How much, if at all, can a criminal defense lawyer cooperate in his or her client's decision to commit perjury? Courts, commentators, and bar committees have grappled with this question for years without offering clear or consistent guidelines. Any principled response must take into account some very hard questions. Under what circumstances, for instance, does the lawyer ever really "know" that his client's proposed testimony is false? Is it sufficient if the lawyer simply disbelieves his client's story, or that of his client's witnesses? Does it make any difference if the attorney learns of a plan to perjure during the trial, as opposed to prior to the trial? What actions can the lawyer properly take when he believes that his client intends to commit perjury? Is the prevention of perjury more important than loyal and aggressive representation? Can the lawyer simply remain silent, and passively allow the perjury to occur? Can he threaten to impeach his client's testimony? Withdraw from the case? Report his client's actions to the judge?
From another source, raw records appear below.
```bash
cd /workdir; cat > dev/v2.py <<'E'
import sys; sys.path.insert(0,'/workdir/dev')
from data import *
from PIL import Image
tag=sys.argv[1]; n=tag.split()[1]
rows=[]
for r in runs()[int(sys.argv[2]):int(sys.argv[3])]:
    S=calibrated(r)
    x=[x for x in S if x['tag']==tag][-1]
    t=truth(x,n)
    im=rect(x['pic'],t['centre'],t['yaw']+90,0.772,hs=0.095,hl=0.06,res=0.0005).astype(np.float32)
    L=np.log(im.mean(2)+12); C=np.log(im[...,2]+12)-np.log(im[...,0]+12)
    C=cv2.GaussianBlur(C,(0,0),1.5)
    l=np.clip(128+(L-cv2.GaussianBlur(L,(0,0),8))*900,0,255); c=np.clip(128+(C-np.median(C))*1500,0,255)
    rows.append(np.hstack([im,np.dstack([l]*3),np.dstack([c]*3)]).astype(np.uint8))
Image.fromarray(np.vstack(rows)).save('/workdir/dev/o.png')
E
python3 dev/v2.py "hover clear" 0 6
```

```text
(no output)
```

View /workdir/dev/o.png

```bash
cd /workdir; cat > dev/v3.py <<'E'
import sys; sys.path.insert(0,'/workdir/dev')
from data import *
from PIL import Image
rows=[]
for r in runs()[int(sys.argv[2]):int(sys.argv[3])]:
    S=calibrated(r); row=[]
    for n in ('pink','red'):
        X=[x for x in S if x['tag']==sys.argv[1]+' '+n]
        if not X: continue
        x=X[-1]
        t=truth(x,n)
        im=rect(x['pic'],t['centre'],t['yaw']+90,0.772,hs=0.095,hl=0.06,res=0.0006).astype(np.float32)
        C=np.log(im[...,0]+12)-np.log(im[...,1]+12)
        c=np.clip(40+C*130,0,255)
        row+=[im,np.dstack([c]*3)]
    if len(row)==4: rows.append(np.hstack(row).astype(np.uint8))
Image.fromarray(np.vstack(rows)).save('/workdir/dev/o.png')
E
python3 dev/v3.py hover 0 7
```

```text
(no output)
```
Last Term, in Nix v. Whiteside, the Supreme Court for the first time addressed several of these questions. The Court unanimously agreed, under the facts of the case, that the lawyer's refusal to assist his client's plan to commit perjury did not deprive the defendant of his sixth amendment right to effective assistance of counsel, nor of his right to testify in his own defense. A majority of the Court essayed the ethical questions as well and, in obiter dicta, concluded that "under no circumstances may a lawyer either advocate or passively tolerate a client's giving false testimony." The majority went further, however, and formulated specific rules of permissible and impermissible attorney behavior.